Chapter Six

I enjoy convalescence. It is the part that makes the illness worth while

(G. B. Shaw, Back to Methuselah)

At 2 a.m. the inevitable occurred; but fortunately Morse managed to attract the quick attention of the nurse as she'd flitted like some Nightingale around the darkened wards. The noise of the curtains being drawn around his bed sounded to Morse loud enough to rouse the semi-dead. Yet none of his fellow-patients seemed to stir, and she – the blessed girl! – had been quite marvellous.

'I don't even know which way up the thing should go,' confided Morse.

'Which way round, you mean!' Eileen (such was her name) had whispered, as she proceeded without the slightest embarrassment to explain exactly how the well-trained patient would negotiate this particular crisis. Then, leaving him with half a roll of white toilet-paper, and the firm assurance of a second coming within the next ten minutes, she was gone.

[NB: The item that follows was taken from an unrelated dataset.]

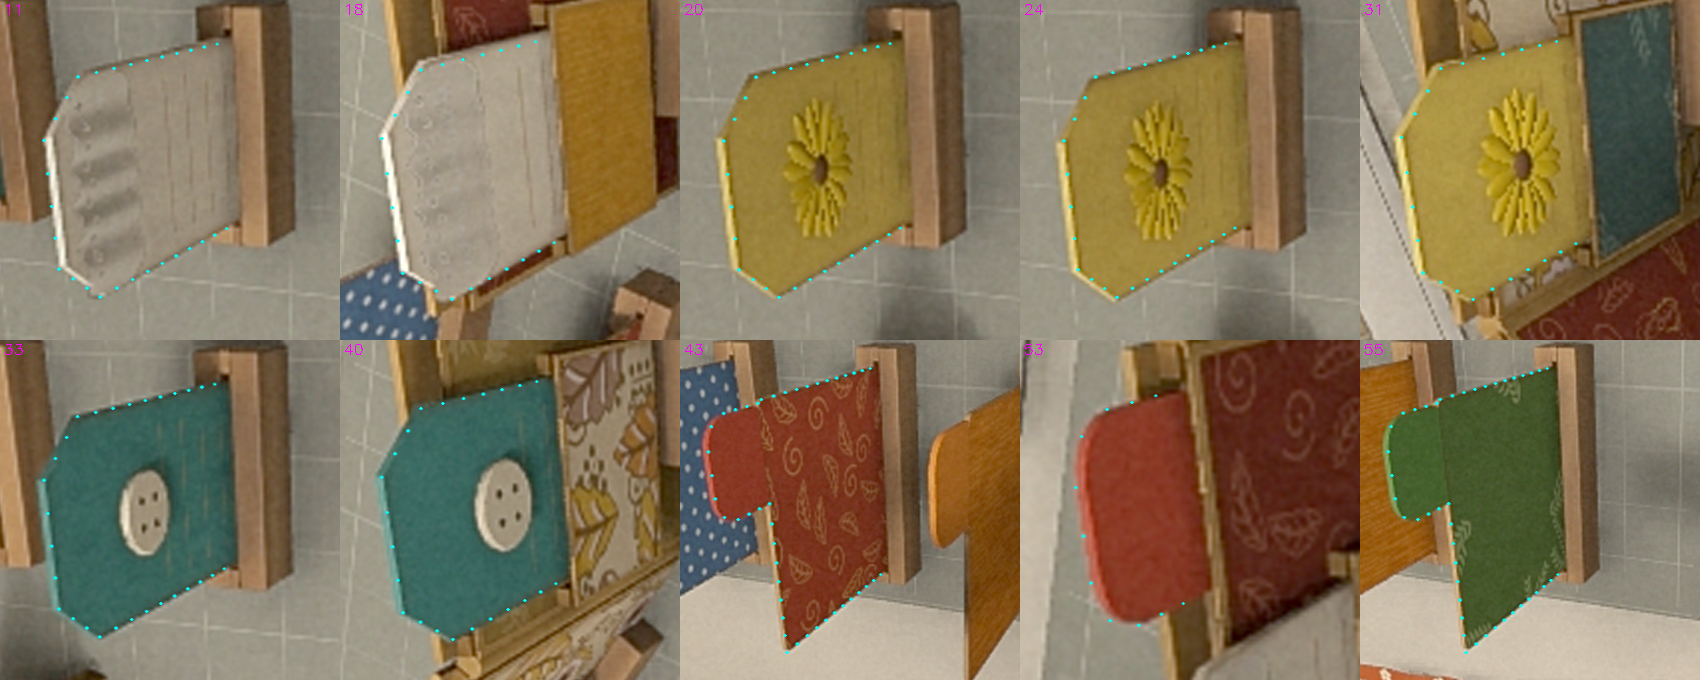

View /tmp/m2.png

It was all over – consummated with a bowl of warm water and a brief squirt of some odiferous air-freshener. Whew! Not half as bad as Morse had feared – thanks to that ethereal girl; and as he smiled up gratefully at her, he thought there might have been a look in her eyes that transgressed the borders of perfunctory nursing. But Morse would always have thought there was, even if there wasn't; for he was the sort of man for whom some area of fantasy was wholly necessary, and his imagination followed the slender Eileen, as elegantly she walked away: about 5' 8' in height – quite tall really; in her mid-twenties; eyes greenish-hazel, in a delicately featured, high- cheekboned face; no ring of any on either hand. She looked so good, so wholesome, in her white uniform with its dark-blue trimmings.

Go to sleep, Morse!

At 7.30 a.m., after breakfasting on a single wafer of weetabix with an inadequate pour-over of semi-skimmed and no sugar), Morse noted with great satisfaction he NIL BY MOUTH embargo was now in abeyance, he poured himself a glass of water with the joy of a liberated hostage. There followed for him, that morning, standard readings of pulse-rate and blood-pressure, a bedside wash in a portable basin, the remaking of his bed, provision of a fresh jug of water (!), a flirting confab with Fiona, the purchase of The Times, a cup of Bovril from the gorgeous Violet, and (blessedly) not a single spoke stuck in the hospital machinery from the eminence grise installed at the seat of power.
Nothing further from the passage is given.